Les prix se sont globalement stabilisés après une correction de 5 à 12 % selon les villes. Paris a perdu environ 8 % de son pic de 2022. Lyon, Bordeaux et Nantes ont davantage corrigé (10 à 15 %). Les villes moyennes attractives (Rennes, Annecy, Montpellier) ont mieux résisté grâce à une demande démographique soutenue.

L'impact de la détente des taux

La BCE a amorcé son cycle de baisse des taux en juin 2024 et plusieurs baisses supplémentaires ont suivi. En 2026, les taux des crédits immobiliers en France se situent entre 3,2 et 3,8 % sur 20 ans selon les profils — en net recul par rapport au pic de 4,5 % atteint fin 2023. Cette détente a mécaniquement amélioré la capacité d'emprunt des ménages.

Un ménage avec 3 000 € de revenus nets peut emprunter environ 190 000 € à 3,5 % contre 165 000 € à 4,5 % — soit un gain de capacité de 15 % environ. Ce regain de pouvoir d'achat immobilier est le principal moteur de la reprise des transactions.

Les marchés qui résistent et ceux qui peinent

Les marchés côtiers et de montagne — Côte d'Azur, Bretagne littorale, Alpes — continuent d'afficher une résistance remarquable, portés par une demande de résidences secondaires qui ne faiblit pas. Les villes universitaires dynamiques comme Rennes, Toulouse, Montpellier tirent leur épingle du jeu grâce à leur démographie favorable.

En revanche, certaines villes moyennes de l'intérieur peinent à trouver preneur — les centres de Limoges, Châlons-en-Champagne ou Roanne subissent une vacance locative croissante et une demande à l'achat anémique. L'écart entre les marchés « gagnants » et les marchés en difficulté structurelle ne fait que se creuser.
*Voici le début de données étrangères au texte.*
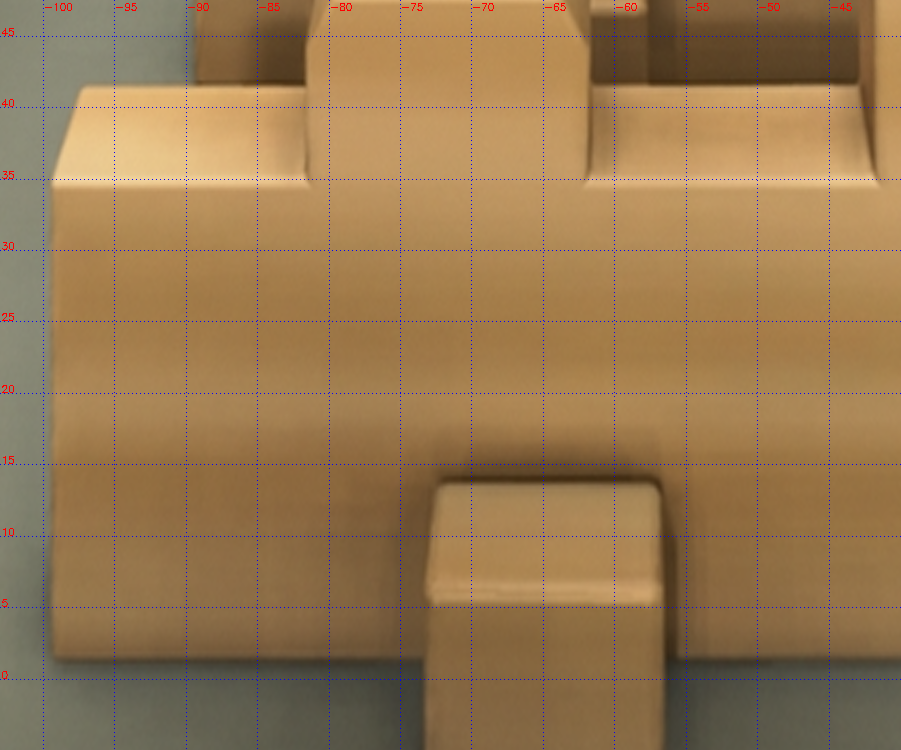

Les tendances de fond qui reconfigurent le marché

La réglementation sur les passoires thermiques continue de remodeler le marché. Les biens classés G ne peuvent plus être mis en location depuis 2025, et les F seront interdits à la location à partir de 2028. Cette pression réglementaire crée des opportunités pour les acheteurs prêts à rénover — et pénalise les propriétaires de l'ancien qui ne veulent pas investir dans la mise aux normes.

Le télétravail, même partiellement pérennisé, continue d'entretenir une demande pour les maisons avec extérieur dans un rayon de 1h30 des grandes métropoles. Les villes de la couronne parisienne élargie (Chartres, Dreux, Évreux, Orléans) et les petites villes périurbaines des grandes métropoles régionales bénéficient de cet arbitrage résidentiel durablement installé.

Ce qu'on attend pour la fin 2026

Les indicateurs avancés — intentions d'achat, demandes de simulation de prêt, trafic sur les portails immobiliers — pointent vers une poursuite de la reprise au second semestre 2026. Les volumes devraient dépasser le million de transactions sur l'année, et les prix devraient se stabiliser voire progresser légèrement (+1 à 3 %) dans les marchés les plus tendus.

Notre conviction : 2026 est probablement la dernière année pour acheter avant que les prix ne repartent à la hausse dans les grandes métropoles et les marchés côtiers. Les acheteurs qui hésitent depuis 2022 ont eu raison d'attendre — mais attendre encore 12 à 18 mois risque de leur faire rater la fenêtre.